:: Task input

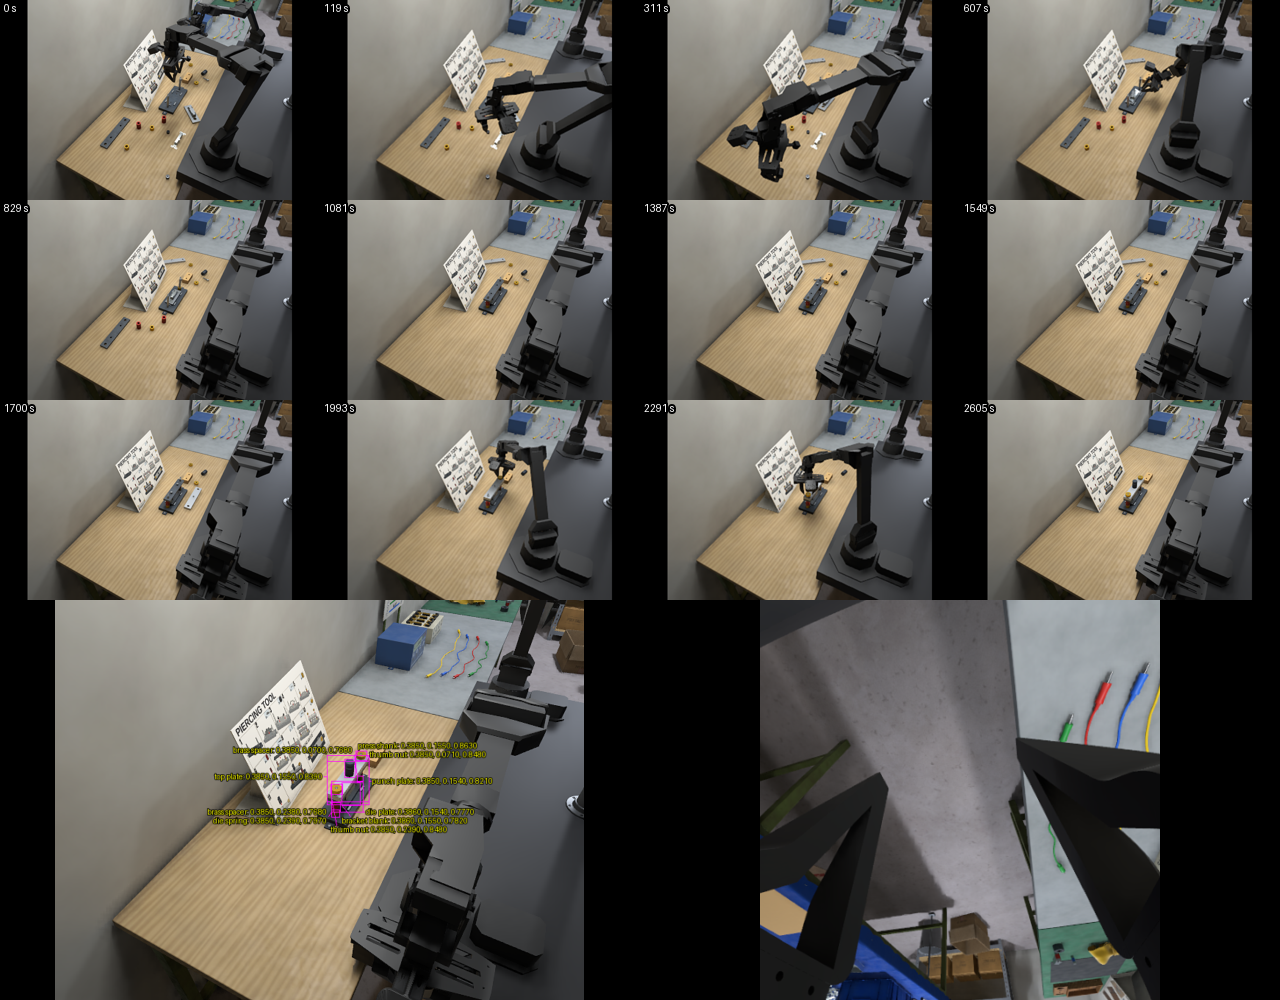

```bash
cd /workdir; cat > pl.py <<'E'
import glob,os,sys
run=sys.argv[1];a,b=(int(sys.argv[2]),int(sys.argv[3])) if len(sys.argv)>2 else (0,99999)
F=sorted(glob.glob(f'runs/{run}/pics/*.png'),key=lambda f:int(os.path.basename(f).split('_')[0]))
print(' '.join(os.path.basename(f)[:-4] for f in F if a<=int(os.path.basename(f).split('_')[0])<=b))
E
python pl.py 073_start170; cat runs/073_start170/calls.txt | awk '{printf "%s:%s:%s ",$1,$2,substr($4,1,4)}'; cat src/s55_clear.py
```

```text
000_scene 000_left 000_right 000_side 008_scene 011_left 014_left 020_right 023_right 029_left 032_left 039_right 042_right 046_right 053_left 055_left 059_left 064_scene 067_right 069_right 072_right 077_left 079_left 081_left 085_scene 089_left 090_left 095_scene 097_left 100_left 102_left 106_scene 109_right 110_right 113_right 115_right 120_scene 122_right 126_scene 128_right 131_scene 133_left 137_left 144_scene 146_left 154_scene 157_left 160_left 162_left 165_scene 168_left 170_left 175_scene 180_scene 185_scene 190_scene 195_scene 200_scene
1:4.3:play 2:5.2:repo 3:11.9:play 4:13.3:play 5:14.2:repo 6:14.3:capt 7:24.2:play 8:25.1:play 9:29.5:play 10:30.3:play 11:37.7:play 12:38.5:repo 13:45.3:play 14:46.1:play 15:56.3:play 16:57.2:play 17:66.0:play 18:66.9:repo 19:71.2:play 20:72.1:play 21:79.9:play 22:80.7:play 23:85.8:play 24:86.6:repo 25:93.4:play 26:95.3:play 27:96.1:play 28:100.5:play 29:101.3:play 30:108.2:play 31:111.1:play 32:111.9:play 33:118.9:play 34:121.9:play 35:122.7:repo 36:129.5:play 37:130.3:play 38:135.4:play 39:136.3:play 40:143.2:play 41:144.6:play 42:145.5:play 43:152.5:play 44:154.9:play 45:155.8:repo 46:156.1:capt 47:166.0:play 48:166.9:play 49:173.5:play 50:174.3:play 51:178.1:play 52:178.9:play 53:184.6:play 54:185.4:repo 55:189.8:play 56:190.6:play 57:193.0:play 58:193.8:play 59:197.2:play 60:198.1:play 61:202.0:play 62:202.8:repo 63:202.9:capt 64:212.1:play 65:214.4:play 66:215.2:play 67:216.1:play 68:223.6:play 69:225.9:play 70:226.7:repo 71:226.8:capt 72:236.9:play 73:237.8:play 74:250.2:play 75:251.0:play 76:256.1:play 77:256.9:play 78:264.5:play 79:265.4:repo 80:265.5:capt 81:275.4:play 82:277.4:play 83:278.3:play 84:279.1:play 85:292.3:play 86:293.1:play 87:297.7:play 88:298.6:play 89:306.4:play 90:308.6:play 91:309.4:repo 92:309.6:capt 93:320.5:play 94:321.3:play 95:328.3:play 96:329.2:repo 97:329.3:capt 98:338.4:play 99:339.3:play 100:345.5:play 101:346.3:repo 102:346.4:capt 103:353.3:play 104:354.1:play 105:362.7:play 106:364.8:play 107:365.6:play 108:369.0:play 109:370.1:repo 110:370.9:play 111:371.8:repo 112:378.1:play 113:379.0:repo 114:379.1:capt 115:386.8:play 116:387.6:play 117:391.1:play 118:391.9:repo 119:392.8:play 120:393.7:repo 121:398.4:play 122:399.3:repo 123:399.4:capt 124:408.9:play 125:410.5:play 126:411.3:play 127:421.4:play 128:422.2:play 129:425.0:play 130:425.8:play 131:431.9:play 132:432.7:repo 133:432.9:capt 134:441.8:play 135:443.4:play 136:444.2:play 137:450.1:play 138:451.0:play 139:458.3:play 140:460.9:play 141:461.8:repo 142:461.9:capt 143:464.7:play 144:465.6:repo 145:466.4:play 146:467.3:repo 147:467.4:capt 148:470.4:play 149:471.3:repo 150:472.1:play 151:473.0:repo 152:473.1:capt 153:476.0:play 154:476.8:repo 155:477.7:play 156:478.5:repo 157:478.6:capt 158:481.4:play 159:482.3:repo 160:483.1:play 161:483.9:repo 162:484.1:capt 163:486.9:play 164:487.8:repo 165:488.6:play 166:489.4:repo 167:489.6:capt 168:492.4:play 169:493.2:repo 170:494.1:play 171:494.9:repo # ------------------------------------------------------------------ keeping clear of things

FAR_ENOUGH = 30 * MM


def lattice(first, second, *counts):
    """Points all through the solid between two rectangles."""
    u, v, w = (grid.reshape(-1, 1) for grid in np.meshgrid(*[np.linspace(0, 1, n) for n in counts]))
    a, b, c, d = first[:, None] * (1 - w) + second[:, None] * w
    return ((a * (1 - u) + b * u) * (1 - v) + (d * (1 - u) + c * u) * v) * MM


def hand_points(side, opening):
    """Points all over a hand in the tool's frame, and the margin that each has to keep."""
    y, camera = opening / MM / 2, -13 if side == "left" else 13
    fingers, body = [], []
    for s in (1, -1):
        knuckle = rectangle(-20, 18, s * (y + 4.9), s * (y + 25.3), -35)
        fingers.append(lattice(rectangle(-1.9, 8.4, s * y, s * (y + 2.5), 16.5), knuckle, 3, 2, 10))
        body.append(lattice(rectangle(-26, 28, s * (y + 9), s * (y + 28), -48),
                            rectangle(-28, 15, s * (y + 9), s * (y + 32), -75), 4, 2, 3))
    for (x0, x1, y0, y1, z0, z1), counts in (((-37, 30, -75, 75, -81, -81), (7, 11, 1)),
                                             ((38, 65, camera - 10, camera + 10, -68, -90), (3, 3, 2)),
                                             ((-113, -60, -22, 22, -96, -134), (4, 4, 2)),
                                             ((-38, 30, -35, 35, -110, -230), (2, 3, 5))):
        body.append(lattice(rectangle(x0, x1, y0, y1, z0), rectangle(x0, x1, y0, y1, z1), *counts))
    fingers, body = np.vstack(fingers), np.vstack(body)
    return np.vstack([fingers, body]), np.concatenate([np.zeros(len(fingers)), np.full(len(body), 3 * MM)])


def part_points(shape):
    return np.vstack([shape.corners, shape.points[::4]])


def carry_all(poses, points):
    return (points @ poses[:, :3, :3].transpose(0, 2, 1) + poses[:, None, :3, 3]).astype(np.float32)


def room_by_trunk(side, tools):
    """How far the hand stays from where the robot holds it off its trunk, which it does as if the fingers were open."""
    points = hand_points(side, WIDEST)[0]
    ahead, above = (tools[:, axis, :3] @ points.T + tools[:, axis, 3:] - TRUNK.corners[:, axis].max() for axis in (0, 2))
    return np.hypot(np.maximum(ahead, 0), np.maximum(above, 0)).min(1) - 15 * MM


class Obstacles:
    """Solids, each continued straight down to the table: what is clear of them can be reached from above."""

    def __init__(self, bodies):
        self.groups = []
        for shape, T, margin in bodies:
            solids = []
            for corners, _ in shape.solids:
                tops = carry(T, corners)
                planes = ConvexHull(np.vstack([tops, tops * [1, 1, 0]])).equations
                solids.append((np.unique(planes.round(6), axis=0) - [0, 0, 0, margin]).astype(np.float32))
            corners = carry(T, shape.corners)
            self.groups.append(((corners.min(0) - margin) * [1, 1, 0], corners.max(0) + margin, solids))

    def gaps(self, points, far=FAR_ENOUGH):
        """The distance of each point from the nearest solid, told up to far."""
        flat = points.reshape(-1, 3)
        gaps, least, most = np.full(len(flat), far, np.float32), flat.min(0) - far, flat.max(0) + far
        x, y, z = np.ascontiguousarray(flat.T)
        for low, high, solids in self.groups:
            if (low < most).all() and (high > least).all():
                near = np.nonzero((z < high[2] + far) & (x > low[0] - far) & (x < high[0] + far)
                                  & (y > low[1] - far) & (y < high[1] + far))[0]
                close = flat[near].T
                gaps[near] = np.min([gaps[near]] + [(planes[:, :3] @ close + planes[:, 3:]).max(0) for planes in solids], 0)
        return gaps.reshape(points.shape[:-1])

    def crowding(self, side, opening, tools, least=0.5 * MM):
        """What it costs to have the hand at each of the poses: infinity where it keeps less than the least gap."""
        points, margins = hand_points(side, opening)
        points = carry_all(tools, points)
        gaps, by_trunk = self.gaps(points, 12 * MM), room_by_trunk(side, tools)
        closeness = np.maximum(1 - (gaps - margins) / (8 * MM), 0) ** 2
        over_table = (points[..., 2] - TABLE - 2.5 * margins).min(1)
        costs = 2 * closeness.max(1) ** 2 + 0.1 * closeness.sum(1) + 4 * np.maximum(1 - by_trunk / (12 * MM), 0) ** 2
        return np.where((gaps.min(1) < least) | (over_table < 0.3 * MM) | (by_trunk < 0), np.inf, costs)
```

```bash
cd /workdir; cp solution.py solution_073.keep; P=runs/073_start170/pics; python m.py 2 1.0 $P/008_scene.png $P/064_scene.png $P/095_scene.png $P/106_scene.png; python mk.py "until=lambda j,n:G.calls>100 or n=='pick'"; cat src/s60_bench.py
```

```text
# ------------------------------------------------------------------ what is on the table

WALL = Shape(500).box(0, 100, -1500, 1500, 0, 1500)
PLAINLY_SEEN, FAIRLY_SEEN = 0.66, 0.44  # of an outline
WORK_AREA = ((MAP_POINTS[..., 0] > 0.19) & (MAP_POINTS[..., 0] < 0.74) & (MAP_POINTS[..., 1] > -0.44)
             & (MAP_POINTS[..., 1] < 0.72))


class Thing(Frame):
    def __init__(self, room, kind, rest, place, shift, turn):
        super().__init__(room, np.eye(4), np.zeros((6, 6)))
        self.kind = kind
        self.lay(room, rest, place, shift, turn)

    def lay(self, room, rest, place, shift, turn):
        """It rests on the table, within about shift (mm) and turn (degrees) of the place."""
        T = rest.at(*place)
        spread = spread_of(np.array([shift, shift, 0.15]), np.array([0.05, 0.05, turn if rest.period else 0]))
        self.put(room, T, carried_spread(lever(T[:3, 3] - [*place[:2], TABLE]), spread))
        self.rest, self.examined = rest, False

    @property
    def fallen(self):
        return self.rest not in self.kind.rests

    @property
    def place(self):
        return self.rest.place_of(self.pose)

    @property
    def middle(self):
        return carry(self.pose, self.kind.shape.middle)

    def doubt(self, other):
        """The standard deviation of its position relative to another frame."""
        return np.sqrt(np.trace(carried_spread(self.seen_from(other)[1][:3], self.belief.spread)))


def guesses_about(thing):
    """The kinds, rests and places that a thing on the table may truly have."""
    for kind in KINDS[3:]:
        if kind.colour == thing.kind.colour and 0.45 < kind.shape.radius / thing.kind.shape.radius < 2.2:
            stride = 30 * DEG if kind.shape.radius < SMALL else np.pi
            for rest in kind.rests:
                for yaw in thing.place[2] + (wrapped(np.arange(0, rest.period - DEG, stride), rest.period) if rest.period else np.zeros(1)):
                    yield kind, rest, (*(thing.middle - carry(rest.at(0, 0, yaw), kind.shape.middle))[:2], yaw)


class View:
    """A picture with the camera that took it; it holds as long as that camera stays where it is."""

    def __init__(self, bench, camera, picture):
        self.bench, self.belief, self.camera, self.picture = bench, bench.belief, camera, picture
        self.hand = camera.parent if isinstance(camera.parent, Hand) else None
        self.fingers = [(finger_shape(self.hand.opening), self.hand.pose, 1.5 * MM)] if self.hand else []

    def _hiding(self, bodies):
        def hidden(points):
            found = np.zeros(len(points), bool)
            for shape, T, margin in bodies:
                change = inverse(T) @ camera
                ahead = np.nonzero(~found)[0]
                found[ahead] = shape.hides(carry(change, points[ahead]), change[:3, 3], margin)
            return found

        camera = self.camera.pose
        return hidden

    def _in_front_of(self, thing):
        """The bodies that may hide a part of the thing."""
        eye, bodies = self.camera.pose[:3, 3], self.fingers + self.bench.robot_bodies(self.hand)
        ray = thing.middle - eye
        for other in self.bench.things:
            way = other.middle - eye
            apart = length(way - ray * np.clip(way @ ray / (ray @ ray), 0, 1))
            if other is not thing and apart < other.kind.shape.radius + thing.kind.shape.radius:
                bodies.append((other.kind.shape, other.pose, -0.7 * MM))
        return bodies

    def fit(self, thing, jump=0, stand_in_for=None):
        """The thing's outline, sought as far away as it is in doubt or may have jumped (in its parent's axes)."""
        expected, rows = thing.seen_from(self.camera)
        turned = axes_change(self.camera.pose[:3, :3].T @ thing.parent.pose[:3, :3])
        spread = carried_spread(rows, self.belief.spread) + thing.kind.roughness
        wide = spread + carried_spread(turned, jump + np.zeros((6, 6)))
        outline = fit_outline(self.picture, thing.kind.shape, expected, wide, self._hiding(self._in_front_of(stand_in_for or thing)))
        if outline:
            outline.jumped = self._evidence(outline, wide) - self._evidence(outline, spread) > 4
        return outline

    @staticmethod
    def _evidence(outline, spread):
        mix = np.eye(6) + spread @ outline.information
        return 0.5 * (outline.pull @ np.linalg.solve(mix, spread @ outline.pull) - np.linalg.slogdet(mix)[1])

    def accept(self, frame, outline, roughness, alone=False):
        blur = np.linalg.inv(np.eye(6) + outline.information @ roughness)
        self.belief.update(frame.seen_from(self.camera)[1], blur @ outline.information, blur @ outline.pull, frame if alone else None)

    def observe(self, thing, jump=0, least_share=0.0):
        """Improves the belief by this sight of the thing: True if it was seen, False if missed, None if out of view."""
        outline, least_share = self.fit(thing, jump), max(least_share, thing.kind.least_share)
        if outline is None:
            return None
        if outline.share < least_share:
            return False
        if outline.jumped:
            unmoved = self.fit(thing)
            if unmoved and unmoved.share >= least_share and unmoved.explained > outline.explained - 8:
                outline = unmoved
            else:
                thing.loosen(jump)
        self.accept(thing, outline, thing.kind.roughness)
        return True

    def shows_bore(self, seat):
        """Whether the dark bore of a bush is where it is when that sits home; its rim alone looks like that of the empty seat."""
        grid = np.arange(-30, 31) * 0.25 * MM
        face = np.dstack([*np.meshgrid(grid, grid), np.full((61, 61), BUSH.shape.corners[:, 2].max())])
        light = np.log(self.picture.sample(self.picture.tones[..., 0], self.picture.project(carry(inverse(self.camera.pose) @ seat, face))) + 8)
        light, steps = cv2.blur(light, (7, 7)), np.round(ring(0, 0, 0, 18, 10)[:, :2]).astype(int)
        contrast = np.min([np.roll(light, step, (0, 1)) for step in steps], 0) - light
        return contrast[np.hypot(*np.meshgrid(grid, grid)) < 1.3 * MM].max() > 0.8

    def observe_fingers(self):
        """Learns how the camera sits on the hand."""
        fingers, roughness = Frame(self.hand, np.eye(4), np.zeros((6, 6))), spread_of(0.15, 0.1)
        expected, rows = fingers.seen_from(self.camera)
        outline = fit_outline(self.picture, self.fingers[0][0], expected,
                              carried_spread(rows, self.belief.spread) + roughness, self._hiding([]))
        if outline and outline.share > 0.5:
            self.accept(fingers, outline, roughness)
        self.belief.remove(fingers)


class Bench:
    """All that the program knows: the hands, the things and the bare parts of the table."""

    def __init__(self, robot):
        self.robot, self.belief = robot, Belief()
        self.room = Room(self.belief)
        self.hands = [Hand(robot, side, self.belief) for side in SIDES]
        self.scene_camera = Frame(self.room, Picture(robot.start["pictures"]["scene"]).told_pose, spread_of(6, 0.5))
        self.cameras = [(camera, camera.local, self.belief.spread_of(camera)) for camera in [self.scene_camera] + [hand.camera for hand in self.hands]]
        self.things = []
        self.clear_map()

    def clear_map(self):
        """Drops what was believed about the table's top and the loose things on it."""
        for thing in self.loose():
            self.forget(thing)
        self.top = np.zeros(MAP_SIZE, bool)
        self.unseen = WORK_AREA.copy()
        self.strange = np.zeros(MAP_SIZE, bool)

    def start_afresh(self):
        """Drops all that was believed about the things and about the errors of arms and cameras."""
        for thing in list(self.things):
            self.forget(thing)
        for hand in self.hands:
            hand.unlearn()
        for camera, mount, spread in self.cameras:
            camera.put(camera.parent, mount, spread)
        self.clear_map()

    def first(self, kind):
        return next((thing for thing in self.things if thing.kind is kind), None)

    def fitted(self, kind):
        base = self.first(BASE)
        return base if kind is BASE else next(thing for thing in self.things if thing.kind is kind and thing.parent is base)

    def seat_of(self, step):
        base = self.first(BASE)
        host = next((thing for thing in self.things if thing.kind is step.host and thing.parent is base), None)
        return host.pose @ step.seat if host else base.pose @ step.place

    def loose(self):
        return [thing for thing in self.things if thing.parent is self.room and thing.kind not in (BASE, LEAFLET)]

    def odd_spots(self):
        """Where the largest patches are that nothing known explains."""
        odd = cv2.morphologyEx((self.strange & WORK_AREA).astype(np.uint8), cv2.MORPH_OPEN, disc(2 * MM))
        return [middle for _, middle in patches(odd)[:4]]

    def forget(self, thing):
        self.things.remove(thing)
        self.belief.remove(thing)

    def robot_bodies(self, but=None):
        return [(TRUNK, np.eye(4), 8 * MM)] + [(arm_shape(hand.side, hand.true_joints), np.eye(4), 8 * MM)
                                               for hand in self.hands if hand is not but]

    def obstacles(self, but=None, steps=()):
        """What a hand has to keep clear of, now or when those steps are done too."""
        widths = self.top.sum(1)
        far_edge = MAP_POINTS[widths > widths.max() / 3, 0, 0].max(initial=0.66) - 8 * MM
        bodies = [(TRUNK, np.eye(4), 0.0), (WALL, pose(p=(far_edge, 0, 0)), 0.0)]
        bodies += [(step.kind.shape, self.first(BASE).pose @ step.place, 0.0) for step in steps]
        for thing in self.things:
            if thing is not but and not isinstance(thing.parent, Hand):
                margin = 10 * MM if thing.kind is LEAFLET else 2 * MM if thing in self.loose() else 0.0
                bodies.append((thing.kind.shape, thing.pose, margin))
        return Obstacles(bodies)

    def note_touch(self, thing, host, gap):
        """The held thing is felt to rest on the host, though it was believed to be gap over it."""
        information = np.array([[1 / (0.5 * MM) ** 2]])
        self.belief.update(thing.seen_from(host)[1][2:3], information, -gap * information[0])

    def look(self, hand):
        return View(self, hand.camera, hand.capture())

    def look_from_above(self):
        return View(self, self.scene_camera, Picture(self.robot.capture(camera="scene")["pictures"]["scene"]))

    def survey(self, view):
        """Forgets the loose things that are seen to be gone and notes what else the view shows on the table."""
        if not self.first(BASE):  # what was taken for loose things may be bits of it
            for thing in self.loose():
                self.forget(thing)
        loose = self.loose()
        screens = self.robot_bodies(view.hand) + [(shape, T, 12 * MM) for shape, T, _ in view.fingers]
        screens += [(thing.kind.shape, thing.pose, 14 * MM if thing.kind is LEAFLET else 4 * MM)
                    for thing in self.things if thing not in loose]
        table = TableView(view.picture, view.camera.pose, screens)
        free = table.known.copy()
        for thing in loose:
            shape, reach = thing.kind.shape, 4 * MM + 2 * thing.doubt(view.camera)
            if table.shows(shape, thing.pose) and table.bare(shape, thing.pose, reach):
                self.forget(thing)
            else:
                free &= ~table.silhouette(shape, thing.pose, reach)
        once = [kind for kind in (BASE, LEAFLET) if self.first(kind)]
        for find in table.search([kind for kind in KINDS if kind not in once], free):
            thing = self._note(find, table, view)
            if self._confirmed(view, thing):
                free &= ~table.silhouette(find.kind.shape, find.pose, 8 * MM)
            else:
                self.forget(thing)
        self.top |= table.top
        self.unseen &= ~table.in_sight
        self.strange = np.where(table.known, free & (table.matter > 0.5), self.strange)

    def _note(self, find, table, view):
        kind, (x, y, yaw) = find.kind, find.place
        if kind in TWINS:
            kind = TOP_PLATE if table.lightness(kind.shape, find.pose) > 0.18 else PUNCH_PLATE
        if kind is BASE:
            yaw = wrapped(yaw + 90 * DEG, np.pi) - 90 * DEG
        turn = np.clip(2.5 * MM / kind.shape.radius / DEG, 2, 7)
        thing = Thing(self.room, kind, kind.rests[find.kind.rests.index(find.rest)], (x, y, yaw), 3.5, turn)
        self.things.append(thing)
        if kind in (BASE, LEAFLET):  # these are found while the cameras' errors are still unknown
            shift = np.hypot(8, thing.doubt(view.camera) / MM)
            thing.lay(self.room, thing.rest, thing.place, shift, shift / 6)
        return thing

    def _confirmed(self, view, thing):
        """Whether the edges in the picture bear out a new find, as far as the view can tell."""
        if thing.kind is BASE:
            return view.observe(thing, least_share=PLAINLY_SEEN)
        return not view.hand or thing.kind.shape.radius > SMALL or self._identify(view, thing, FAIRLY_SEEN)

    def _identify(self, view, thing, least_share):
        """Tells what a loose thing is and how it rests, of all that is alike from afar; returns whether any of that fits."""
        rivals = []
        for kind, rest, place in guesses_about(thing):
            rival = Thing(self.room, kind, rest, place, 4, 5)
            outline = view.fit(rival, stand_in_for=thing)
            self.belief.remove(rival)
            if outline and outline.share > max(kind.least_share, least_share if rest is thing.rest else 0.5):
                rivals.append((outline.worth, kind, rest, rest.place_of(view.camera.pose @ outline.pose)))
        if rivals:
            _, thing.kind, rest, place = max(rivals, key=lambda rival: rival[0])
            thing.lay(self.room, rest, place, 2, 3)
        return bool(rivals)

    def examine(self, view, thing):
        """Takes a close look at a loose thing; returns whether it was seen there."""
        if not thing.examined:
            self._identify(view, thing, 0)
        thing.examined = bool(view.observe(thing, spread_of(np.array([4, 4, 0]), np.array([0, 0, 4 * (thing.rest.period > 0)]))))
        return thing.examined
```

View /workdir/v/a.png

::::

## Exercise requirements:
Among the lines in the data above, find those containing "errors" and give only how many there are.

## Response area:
2